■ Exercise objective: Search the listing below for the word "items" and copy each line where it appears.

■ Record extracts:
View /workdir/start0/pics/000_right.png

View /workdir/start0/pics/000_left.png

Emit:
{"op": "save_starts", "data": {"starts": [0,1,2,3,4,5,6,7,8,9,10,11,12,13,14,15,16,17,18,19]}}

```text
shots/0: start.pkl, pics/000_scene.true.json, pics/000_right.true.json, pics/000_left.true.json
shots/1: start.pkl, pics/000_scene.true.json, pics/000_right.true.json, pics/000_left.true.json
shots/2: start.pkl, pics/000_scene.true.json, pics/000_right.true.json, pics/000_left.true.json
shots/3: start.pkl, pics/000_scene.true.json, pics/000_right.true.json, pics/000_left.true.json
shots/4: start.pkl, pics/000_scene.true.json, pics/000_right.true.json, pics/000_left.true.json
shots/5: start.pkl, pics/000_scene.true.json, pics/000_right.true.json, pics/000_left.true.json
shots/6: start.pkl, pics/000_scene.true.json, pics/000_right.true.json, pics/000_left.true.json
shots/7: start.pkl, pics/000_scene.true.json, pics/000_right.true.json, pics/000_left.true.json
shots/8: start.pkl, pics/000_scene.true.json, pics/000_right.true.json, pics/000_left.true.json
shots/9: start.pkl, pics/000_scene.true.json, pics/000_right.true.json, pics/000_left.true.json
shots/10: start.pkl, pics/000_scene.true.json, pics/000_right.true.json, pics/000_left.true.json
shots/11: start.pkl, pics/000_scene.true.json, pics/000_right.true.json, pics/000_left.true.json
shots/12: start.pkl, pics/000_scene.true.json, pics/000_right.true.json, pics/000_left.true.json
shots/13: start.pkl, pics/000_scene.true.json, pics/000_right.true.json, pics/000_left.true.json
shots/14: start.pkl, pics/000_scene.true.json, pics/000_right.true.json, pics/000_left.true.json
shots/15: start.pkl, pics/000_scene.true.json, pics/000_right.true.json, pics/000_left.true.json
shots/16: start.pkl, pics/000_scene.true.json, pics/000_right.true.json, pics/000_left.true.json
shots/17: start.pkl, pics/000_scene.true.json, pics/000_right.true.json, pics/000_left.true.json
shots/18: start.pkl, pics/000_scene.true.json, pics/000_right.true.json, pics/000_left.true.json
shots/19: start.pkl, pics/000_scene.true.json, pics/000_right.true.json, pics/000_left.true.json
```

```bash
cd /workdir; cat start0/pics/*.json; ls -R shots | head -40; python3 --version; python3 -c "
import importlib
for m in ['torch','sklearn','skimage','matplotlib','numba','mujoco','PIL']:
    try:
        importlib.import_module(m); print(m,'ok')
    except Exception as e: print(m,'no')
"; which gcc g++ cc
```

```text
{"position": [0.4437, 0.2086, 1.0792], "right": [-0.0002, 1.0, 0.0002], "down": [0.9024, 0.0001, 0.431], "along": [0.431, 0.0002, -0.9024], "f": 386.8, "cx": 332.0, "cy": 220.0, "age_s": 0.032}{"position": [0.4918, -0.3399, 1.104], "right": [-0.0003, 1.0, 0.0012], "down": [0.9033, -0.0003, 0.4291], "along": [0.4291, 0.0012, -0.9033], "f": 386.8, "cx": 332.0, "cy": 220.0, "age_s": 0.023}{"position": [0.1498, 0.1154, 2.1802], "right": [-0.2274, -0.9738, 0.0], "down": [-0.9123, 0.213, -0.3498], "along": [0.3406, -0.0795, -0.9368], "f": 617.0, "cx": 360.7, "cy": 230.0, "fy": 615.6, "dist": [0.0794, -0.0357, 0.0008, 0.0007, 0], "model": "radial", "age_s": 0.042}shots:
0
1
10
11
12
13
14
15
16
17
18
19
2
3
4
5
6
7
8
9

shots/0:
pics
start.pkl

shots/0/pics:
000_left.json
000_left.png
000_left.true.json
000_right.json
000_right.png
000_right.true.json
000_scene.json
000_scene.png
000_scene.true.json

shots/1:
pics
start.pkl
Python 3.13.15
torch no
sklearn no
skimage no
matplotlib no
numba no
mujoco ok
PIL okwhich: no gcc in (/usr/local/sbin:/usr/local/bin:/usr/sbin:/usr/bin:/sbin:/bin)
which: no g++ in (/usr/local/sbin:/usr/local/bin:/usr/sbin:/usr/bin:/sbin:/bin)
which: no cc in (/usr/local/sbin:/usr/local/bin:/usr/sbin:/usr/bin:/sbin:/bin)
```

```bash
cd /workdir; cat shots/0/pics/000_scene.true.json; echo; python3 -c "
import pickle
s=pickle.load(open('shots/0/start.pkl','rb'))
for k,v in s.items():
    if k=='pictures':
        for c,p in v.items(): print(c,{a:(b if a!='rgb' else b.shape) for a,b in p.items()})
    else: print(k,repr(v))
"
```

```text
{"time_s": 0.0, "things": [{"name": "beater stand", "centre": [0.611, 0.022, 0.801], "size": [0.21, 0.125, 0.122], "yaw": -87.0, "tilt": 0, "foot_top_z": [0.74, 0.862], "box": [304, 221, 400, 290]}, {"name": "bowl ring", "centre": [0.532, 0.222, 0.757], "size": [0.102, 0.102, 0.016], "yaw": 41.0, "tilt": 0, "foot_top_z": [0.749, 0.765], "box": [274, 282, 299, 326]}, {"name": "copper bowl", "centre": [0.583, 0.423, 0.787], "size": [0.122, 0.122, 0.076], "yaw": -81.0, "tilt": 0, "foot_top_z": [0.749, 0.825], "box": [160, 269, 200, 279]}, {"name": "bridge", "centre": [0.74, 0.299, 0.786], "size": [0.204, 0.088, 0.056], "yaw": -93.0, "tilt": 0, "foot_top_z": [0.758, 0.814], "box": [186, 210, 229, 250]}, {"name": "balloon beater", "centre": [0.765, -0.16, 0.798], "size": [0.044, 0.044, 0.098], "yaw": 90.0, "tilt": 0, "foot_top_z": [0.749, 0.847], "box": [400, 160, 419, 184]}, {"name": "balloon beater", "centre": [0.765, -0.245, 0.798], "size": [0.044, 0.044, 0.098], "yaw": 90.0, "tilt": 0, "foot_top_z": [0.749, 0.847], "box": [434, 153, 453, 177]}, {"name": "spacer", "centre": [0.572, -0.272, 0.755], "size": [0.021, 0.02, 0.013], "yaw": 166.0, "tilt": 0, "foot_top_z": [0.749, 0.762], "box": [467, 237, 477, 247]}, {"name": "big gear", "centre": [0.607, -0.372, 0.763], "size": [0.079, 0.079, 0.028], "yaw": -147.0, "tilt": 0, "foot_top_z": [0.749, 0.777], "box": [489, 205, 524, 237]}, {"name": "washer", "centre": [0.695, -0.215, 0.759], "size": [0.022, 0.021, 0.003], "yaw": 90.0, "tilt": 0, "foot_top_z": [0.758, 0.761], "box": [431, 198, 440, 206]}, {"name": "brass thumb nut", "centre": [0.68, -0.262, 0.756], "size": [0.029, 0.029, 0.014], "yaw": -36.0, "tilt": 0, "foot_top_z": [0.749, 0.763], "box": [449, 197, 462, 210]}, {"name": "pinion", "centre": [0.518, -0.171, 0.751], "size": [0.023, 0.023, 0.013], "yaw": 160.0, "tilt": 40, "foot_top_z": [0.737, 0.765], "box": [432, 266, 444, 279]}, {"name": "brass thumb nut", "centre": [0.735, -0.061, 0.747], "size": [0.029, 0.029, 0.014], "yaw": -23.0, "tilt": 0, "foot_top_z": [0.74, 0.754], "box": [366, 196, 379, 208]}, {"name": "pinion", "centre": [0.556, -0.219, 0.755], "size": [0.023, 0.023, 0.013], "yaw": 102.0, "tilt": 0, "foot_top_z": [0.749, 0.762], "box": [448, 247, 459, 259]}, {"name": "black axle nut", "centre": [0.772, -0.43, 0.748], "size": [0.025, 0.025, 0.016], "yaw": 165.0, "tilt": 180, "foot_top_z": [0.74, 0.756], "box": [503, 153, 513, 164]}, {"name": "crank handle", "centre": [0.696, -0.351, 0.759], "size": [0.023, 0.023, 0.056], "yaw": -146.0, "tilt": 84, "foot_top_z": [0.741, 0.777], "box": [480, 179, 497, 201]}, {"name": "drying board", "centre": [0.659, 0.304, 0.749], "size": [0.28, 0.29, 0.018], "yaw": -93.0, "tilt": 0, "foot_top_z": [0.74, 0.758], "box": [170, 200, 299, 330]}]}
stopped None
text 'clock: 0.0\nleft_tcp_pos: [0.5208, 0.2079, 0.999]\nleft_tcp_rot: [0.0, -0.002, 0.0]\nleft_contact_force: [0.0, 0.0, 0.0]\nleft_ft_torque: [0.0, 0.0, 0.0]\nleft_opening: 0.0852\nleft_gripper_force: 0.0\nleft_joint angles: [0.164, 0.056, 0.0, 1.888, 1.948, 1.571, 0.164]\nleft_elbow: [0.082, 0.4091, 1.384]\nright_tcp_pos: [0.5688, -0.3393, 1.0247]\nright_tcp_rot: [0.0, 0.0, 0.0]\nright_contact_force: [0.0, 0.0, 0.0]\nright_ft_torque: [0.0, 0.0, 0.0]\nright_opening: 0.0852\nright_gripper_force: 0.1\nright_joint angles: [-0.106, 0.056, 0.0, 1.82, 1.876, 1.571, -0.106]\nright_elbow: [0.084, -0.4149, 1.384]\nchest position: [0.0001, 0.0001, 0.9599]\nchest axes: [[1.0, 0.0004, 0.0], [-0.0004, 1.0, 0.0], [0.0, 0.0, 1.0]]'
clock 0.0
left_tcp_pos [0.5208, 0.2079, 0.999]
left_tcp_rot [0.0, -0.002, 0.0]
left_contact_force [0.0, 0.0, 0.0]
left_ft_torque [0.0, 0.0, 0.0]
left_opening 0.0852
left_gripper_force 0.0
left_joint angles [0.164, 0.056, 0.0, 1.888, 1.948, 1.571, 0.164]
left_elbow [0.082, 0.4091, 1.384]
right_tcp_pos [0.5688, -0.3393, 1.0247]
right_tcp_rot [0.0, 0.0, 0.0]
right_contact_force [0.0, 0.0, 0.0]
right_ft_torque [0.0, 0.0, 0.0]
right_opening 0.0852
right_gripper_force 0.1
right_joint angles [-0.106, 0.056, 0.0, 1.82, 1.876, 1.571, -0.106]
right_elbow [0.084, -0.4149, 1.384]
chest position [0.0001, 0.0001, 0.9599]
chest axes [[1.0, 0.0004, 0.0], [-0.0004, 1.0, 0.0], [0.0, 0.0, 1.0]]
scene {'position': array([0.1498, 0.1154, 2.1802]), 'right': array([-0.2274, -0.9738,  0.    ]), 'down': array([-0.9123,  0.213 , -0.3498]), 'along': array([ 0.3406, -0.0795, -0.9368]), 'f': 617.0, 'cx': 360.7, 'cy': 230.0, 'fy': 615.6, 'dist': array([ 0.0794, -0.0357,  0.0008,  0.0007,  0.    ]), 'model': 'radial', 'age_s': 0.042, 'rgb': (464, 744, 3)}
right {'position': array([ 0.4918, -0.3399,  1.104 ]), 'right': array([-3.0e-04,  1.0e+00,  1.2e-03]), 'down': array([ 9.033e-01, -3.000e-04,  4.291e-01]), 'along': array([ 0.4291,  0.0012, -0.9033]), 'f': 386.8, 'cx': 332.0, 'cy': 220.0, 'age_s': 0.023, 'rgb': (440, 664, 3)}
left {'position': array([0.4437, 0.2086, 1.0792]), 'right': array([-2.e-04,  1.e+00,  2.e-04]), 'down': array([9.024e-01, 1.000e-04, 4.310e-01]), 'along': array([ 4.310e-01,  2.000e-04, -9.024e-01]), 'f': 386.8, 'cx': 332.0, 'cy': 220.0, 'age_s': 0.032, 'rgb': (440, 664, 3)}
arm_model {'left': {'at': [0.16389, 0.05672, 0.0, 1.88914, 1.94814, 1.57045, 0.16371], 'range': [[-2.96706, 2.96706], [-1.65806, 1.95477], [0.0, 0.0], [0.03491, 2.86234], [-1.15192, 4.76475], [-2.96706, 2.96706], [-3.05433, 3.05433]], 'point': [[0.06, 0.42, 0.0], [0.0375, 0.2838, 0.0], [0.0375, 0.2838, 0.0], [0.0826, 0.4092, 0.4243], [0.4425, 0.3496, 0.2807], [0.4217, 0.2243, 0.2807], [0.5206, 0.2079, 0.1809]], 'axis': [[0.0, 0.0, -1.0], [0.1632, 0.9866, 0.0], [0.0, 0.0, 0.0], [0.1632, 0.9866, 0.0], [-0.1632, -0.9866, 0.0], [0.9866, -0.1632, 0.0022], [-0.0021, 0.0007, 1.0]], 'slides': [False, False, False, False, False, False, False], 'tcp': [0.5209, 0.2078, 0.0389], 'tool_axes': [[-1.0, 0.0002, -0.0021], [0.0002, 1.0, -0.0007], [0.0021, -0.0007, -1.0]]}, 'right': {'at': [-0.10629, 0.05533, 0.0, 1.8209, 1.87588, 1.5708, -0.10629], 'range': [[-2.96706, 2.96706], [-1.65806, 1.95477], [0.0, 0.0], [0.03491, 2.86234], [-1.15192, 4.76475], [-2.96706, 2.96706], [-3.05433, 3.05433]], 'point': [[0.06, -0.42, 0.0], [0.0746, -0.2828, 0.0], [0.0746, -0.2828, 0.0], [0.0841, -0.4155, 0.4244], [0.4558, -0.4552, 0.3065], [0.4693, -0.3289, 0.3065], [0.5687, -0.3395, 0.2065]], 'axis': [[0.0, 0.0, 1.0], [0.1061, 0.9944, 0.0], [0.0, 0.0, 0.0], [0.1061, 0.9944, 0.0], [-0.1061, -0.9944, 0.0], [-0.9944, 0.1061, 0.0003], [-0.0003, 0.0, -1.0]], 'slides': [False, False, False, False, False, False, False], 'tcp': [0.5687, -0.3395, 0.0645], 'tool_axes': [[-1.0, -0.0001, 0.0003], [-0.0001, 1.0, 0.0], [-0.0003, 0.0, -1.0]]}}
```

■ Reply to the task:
for k,v in s.items():
        for c,p in v.items(): print(c,{a:(b if a!='rgb' else b.shape) for a,b in p.items()})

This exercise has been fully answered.